Visibly, palpably, traceably, he stood off from this,
moved back from it as from an open chasm now suddenly
perceived, but which had been, between the two, with
so much, so strangely much else, quite uncalculated.
Verily it towered before her, this history of their
confidence. They had built strong and piled high—based
as it was on such appearances—their conviction
that, thanks to her native complacencies of so many
sorts, she would always, quite to the end and through
and through, take them as nobly sparing her.
Amerigo was at any rate having the sensation of a
particular ugliness to avoid, a particular difficulty
to count with, that practically found him as unprepared
as if he had been, like his wife, an abjectly simple
person. And she meanwhile, however abjectly simple,
was further discerning, for herself, that, whatever
he might have to take from her—she being,
on her side, beautifully free—he would absolutely
not be able, for any qualifying purpose, to name Charlotte
either.

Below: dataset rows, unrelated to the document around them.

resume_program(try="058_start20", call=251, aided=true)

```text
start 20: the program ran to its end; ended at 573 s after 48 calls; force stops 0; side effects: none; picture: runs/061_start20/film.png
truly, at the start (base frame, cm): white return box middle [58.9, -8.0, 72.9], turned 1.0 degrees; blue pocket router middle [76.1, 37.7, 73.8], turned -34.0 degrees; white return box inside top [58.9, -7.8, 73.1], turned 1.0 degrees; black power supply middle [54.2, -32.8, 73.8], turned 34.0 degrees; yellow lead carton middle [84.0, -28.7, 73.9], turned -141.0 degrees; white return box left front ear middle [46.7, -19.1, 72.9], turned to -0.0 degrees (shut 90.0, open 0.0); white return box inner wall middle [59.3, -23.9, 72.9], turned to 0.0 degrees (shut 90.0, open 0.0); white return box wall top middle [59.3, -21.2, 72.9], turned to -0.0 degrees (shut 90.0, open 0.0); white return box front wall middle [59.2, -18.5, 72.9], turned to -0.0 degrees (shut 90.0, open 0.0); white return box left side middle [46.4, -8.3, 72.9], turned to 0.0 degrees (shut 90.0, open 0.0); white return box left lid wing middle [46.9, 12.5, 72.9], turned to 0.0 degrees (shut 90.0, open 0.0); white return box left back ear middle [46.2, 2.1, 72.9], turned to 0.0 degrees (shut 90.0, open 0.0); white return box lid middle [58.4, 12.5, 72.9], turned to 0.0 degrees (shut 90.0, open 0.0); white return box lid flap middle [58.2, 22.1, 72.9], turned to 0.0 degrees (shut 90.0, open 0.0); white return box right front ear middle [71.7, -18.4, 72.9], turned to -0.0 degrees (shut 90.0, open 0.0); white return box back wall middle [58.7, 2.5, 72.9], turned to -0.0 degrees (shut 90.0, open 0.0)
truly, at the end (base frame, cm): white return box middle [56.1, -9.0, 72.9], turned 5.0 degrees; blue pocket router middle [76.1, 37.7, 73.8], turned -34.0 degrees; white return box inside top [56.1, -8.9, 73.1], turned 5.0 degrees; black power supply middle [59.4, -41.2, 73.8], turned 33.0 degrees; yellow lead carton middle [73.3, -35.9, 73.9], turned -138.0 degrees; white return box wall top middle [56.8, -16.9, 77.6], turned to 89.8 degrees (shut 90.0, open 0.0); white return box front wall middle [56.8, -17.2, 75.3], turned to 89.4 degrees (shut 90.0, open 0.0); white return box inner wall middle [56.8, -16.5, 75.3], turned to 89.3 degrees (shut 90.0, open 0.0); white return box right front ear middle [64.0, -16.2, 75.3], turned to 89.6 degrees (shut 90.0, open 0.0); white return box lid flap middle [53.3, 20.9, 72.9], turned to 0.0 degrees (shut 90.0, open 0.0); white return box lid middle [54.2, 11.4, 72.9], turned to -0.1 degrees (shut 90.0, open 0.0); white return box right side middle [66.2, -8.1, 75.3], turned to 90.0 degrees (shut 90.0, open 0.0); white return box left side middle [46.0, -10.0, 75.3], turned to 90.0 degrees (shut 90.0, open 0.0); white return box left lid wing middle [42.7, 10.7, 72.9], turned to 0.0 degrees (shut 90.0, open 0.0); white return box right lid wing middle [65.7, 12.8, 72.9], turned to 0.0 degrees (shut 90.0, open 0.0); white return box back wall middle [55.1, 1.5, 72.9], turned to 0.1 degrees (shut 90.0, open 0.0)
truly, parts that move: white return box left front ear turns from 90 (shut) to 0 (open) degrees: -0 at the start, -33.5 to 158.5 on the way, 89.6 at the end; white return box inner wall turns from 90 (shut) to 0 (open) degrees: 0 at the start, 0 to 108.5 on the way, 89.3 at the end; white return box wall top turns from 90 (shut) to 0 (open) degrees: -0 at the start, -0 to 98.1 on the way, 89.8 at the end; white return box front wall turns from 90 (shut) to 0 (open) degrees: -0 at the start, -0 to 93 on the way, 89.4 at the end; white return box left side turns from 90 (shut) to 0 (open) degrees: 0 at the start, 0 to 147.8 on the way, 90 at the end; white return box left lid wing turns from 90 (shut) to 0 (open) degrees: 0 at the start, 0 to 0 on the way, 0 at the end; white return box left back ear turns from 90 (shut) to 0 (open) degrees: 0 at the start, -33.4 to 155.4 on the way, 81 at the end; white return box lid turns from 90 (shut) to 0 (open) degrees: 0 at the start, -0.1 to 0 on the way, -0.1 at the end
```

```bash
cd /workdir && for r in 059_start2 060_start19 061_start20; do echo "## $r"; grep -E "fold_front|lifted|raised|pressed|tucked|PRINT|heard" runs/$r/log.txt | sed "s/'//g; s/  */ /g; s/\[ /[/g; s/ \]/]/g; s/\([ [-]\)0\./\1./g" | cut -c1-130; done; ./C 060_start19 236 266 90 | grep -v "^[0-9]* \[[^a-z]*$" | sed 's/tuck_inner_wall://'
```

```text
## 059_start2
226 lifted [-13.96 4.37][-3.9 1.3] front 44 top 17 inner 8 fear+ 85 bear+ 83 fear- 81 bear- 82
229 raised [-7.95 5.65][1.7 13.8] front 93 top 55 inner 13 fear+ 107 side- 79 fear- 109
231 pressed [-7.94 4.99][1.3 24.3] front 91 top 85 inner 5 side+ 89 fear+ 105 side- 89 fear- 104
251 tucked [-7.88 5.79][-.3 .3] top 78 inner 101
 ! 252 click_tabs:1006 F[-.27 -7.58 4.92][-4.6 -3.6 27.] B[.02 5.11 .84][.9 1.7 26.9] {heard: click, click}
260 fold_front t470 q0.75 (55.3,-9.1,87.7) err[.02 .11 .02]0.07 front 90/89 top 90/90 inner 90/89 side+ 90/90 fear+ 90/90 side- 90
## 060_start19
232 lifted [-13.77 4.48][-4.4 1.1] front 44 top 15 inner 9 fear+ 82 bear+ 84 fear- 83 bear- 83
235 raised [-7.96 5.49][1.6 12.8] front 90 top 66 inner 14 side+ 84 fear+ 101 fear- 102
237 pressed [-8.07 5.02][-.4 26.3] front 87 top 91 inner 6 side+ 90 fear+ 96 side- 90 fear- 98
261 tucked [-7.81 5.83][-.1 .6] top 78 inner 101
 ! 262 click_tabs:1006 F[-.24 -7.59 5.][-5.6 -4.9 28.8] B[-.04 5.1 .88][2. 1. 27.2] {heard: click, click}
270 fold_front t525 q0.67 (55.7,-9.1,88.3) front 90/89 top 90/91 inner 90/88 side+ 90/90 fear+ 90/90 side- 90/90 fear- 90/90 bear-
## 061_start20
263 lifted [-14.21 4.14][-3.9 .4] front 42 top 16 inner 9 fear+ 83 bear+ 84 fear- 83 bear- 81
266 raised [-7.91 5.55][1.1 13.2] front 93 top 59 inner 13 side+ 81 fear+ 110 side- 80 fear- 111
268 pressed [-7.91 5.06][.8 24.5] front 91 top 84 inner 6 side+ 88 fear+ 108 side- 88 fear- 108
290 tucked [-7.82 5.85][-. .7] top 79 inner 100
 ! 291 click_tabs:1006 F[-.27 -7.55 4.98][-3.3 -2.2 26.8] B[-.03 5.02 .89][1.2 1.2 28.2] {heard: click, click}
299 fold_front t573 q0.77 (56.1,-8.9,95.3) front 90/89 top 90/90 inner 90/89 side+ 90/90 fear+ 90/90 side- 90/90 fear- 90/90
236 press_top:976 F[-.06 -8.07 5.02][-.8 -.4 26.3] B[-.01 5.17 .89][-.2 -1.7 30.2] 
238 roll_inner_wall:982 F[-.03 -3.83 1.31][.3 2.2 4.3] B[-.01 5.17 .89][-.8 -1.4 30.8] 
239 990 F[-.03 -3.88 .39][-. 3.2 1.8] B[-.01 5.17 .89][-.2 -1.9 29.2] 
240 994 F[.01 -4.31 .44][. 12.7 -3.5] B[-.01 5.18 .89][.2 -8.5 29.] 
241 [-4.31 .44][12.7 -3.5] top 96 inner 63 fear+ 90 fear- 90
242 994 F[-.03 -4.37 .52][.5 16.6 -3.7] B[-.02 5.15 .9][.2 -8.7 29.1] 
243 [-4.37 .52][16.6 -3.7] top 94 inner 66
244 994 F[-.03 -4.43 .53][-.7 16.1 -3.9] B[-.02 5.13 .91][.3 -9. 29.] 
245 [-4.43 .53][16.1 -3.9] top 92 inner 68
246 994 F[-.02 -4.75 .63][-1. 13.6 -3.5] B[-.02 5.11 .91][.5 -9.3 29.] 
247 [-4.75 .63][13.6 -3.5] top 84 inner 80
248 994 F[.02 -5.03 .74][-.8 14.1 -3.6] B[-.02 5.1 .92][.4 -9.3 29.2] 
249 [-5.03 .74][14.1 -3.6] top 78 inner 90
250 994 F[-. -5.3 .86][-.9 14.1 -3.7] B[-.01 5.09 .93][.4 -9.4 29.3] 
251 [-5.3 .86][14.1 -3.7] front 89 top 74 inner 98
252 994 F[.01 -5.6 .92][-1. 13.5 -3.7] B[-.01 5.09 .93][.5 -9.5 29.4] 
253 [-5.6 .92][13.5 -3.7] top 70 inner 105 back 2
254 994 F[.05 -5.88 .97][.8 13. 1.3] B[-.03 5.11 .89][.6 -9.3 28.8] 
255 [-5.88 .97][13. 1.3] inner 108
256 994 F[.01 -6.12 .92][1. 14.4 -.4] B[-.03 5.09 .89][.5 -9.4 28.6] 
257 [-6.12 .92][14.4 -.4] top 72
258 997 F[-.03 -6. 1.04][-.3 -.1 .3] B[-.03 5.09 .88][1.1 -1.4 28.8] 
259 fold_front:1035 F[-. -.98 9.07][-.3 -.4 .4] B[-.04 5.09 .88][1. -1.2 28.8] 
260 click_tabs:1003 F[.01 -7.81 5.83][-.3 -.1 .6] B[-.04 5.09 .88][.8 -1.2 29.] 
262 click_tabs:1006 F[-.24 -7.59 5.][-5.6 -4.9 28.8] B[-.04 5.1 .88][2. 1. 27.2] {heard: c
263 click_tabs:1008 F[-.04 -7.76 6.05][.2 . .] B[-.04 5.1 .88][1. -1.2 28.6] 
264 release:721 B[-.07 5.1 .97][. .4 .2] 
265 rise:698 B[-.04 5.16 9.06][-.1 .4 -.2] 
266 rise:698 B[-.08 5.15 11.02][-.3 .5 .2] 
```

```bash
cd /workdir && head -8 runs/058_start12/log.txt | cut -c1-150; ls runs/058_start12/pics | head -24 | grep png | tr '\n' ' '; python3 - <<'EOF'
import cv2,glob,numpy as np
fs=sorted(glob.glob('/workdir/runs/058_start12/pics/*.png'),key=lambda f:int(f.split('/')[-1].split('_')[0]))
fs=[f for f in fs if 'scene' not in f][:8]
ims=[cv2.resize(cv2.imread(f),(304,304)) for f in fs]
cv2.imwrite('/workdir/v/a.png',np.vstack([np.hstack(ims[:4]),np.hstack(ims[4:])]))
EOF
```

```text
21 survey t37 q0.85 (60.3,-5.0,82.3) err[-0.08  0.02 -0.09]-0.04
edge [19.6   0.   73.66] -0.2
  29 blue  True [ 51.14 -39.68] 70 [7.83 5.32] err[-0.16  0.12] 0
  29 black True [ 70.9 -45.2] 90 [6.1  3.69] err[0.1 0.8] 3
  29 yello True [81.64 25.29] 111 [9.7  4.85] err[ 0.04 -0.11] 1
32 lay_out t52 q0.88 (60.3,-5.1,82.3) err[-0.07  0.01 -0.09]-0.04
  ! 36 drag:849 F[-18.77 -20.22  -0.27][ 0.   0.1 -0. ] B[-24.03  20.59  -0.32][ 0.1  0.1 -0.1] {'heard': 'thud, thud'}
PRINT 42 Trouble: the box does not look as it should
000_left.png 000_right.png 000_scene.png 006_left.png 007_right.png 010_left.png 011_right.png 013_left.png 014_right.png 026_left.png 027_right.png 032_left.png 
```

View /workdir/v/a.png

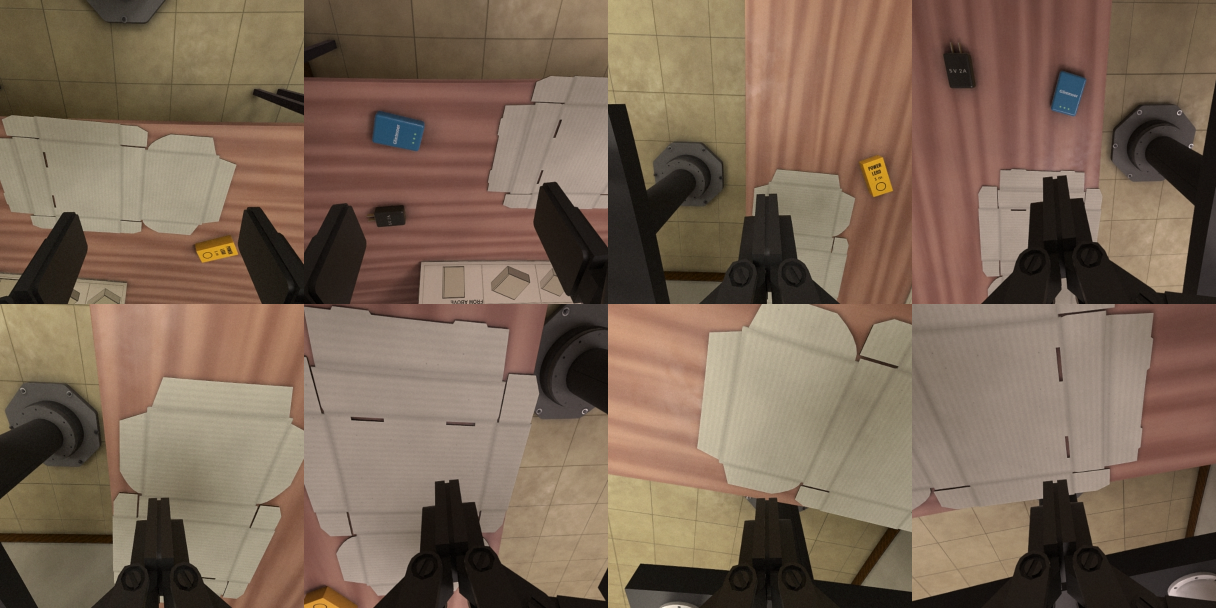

As his father-in-law’s wife Mrs.
Verver rose between them there, for the time, in august
and prohibitive form; to protect her, defend her,
explain about her, was, at the least, to bring her
into the question—which would be by the
same stroke to bring her husband. But this was
exactly the door Maggie wouldn’t open to him;
on all of which she was the next moment asking herself
if, thus warned and embarrassed, he were not fairly
writhing in his pain. He writhed, on that hypothesis,
some seconds more, for it was not till then that he
had chosen between what he could do and what he couldn’t.
“You’re apparently drawing immense conclusions
from very small matters. Won’t you perhaps
feel, in fairness, that you’re striking out,
triumphing, or whatever I may call it, rather too
easily—feel it when I perfectly admit that
your smashed cup there does come back to me?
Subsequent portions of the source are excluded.